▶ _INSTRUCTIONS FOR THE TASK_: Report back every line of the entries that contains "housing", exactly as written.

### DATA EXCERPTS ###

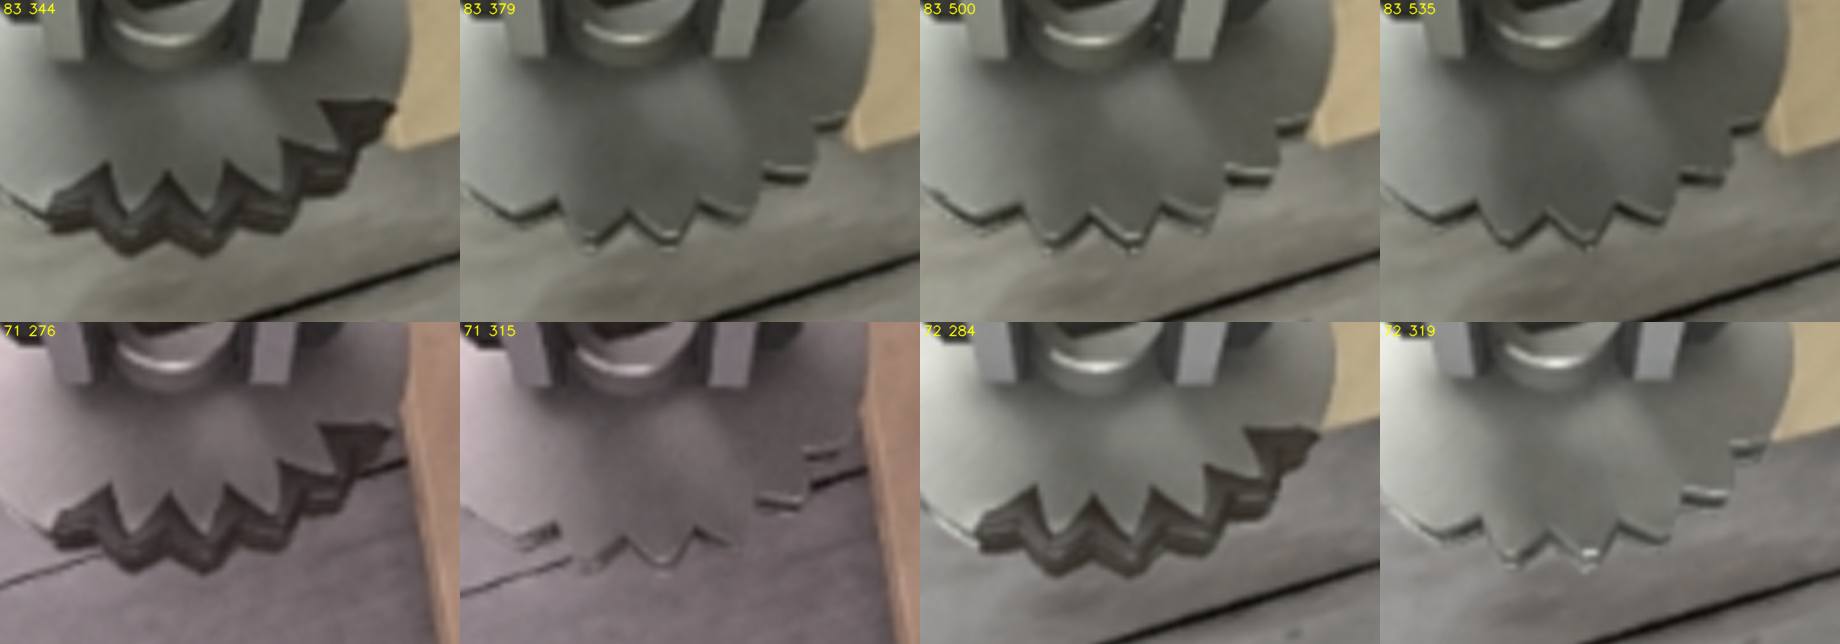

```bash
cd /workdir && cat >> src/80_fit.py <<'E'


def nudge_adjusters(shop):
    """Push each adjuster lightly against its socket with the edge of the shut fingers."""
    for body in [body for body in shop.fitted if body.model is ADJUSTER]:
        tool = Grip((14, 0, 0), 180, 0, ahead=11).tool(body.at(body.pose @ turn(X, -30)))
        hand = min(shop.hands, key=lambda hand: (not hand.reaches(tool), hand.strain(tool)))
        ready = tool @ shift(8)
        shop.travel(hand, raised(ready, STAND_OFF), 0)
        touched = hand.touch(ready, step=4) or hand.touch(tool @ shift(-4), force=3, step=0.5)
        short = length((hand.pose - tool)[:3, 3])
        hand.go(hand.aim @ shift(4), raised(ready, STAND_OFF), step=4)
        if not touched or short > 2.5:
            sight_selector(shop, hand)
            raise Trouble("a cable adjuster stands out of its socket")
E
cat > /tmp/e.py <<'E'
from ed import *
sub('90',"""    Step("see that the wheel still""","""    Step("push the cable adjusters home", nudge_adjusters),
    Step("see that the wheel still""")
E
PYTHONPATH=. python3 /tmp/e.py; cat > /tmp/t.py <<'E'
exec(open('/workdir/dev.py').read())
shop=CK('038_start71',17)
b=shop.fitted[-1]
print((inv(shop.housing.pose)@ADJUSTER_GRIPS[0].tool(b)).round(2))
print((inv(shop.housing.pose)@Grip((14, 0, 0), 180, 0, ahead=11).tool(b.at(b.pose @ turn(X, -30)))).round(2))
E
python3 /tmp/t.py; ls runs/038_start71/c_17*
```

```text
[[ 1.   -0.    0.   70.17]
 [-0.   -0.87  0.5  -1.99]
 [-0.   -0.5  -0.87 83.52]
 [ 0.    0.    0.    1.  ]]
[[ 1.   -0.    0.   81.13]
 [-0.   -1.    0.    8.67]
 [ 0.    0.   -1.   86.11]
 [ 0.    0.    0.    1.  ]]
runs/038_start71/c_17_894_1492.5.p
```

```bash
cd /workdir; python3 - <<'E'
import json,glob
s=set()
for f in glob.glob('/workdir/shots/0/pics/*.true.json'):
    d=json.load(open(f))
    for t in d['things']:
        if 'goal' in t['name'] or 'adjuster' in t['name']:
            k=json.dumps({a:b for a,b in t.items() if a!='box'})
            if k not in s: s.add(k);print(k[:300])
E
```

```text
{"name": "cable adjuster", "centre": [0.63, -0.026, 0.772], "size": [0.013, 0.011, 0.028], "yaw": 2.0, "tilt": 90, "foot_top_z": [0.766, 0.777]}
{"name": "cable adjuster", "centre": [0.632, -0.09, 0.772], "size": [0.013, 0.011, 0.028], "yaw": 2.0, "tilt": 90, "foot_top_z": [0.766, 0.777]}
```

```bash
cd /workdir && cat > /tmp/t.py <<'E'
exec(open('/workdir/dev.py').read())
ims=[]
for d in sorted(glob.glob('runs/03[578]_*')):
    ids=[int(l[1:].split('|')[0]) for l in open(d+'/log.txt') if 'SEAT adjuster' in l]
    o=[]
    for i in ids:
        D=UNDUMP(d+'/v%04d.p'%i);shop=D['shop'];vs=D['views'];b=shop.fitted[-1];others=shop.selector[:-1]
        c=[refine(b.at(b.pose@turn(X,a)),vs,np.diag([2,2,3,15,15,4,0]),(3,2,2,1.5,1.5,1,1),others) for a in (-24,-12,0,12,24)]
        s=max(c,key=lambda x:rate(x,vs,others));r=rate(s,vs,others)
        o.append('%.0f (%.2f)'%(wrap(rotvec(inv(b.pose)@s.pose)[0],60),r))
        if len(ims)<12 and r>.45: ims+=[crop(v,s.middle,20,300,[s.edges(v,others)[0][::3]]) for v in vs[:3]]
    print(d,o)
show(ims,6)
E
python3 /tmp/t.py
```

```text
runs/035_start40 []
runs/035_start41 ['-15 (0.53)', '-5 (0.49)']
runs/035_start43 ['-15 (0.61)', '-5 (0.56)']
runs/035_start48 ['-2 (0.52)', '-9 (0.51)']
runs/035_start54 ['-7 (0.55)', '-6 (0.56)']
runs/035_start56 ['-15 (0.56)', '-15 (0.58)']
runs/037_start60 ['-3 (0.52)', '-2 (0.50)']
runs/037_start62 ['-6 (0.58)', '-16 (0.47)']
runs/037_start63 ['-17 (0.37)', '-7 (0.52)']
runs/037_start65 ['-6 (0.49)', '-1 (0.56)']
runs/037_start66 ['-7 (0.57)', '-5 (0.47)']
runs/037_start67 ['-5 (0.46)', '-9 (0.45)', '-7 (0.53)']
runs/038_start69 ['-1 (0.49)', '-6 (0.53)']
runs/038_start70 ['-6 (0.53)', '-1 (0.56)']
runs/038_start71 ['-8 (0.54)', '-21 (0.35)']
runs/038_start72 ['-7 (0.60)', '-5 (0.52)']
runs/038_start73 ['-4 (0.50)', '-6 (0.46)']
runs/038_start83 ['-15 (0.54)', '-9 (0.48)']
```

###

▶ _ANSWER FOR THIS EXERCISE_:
print((inv(shop.housing.pose)@ADJUSTER_GRIPS[0].tool(b)).round(2))
print((inv(shop.housing.pose)@Grip((14, 0, 0), 180, 0, ahead=11).tool(b.at(b.pose @ turn(X, -30)))).round(2))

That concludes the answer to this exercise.